Perante a incerteza, há quem ainda nem tenha começado a vindima, quando noutros anos já a estaria a acabar. Manuel Fernandes, em Ervedosa do Douro, freguesia de São João da Pesqueira, lembra que, no primeiro de setembro de 2023, “já tinha cinco dias de vindima” e que “nesta altura do mês estava pronta”.
Este ano, a única certeza que Manuel Fernandes tem é que começa no dia 6 de outubro a vindima das uvas que já vendeu. São as necessárias para produzir “20 pipas (550 litros cada) de vinho do Porto”. Quanto às restantes 40 pipas para vinhos DOC Douro “estão mais ou menos apalavradas, mas as certezas são poucas”.
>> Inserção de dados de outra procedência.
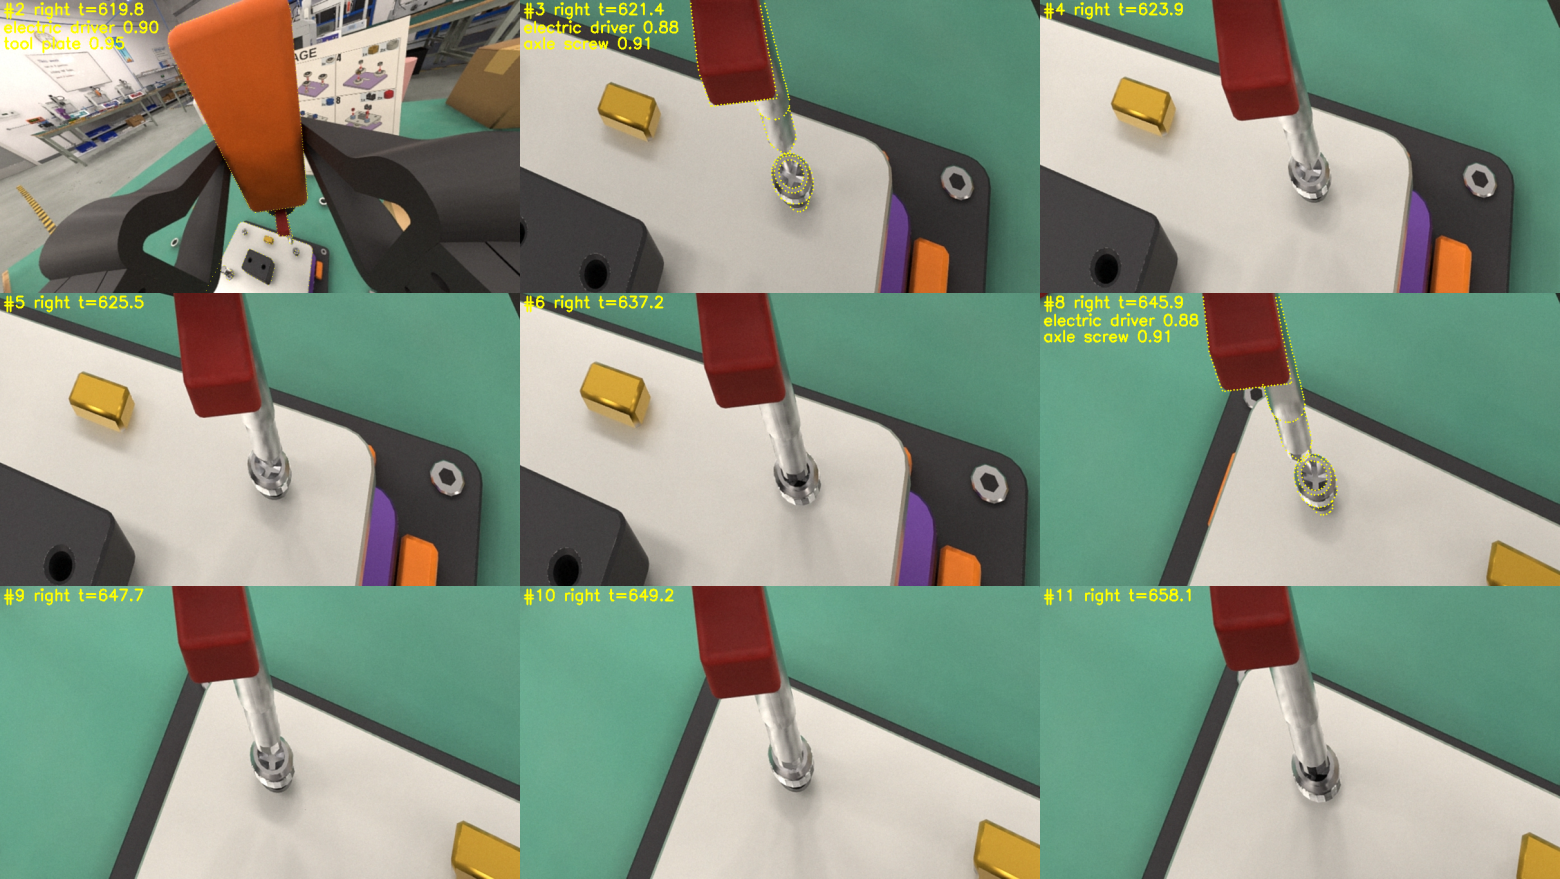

Em 2023, Albano Fernandes começou a vindima a 26 de agosto e terminou a 20 de setembro. Este ano tudo acontece a “conta-gotas” porque os “compradores ainda nem sabem as que querem”. “Algumas uvas vão ficar nas videiras”, admite, porque, “nesta altura, quem ainda não as tiver vendidas vai ser difícil conseguir vendê-las”. E mesmo quem as entregou foi a “preço de saldo” e não a um “valor justo”.
Para se perceber o preço de saldo, Manuel Covas faz as contas: “Um quilo de uvas produzidas por mim custa-me, no mínimo, 1,2 euros. Multiplicado por 750 quilos (necessário para uma pipa de vinho) dá 900 euros. É impensável qualquer viticultor receber esse valor este ano por pipa para vinho DOC Douro. A média vai ser abaixo dos 350 euros. Não dá para o trabalho. Trabalhar para aquecer? Mais vale mais morrer de frio.”
No início deste mês, um grupo de 20 viticultores do Douro foi a Lisboa para um encontro com Marcelo Rebelo de Sousa. Saíram de Belém com alguma esperança, que está a esmorecer. “O que o Douro precisa é de uma revolução e que os mais novos tomem o poder”, desafia Joaquim Monteiro, porque “no Douro está tudo do avesso”.
Contra um Douro do avesso, em que quem produz uvas é quem vive pior, a Associação dos Viticultores e da Agricultura Familiar Douriense prevê novas manifestações para breve. “Poderão ser duas ou três, duas simbólicas e uma de grandes dimensões”, realça o dirigente Vítor Herdeiro.